Trenggalek (ANTARA News) - Tim SAR Trenggalek, Jawa Timur, Rabu siang mengevakuasi tubuh siswa SD Negeri I Bendoagung, Kecamatan Kampak, yang hanyut dan tenggelam ke dasar sungai Tawing.

Kapolres Trenggalek AKBP Eddy Hermanto mengatakan, proses pencarian korban sempat mengalami kesulitan.

Penyebabnya, selain arus sungai saat itu cukup deras, beberapa bagian sungai sangat dalam karena baru saja dikeruk dalam rangka normalisasi.

"SAR dan polisi perlu waktu kurang lebih tiga jam untuk bisa menemukan tubuh korban," terang Kapolres.

Saat ditemukan, lanjut dia, tubuh bocah malang bernama Reza Yoga Pratama (10) tersebut sudah dalam kondisi kaku.

Siswa kelas IV SD tersebut diduga tidak bisa berenang sehingga membuatnya tenggelam saat mandi di sungai Tawing.

"Kami tidak menemukan adanya unsur kekerasan ataupun kesengajaan dalam kejadian ini," tandasnya.

Karena dianggap kecelakaan/musibah biasa, polisi hanya melakukan visum luar.

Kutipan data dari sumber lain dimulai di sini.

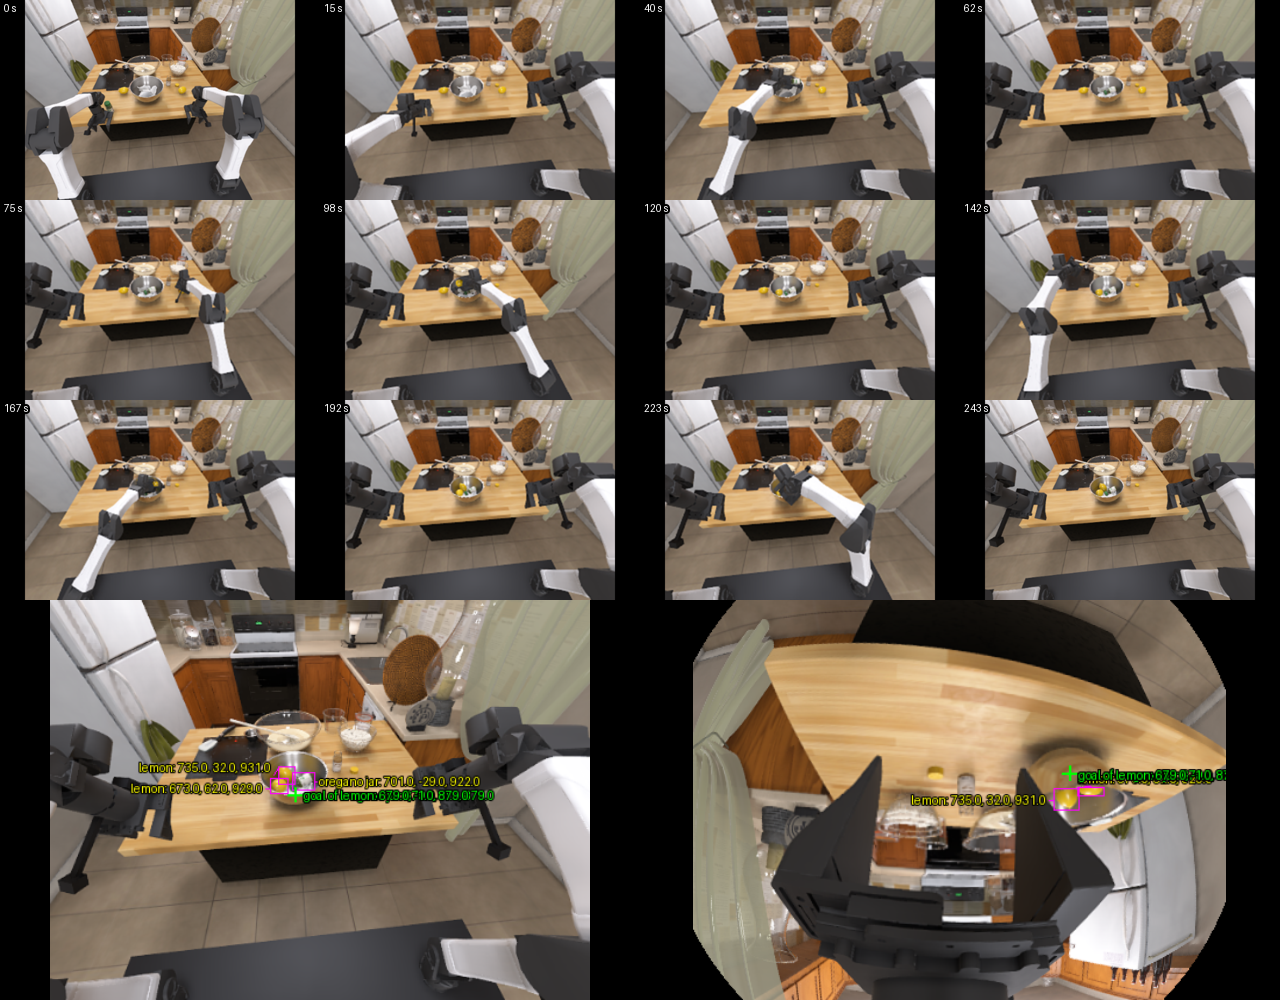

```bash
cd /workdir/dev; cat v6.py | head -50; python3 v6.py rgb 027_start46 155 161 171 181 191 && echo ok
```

Jenazah Reza lalu diserahkan kepada keluarganya yang beralamat di RT 11/RW 3, Desa Bendoagung, Kecamatan Kampak untuk dikebumikan.

Keterangan beberapa saksi di lokasi kejadian, sebelum tenggelam, korban saat itu berniat mandi di sungai Tawing bersama dua orang rekannya, yakni Adam (10) serta Gio (10).

Jarak sungai tempat mereka mandi dengan rumah korban hanya berkisar 50-an meter.

Namun sejak diketahui berangkat mandi itu, korban tak kunjung pulang ke rumah.

Dua orang rekannya yang selamat tidak segera melaporkan kejadian tersebut sehingga membuat pihak keluarga kebingungan.

"Mungkin mereka ketakutan sehingga bersembunyi di dalam rumah," kata Kapolres.

Keluarga dan polisi baru mengetahui korban tenggelam di Sungai Tawing setelah mendengar pengakuan Adam dan Gio saat diinterogasi pihak berwajib saat awal dilakukan pencarian.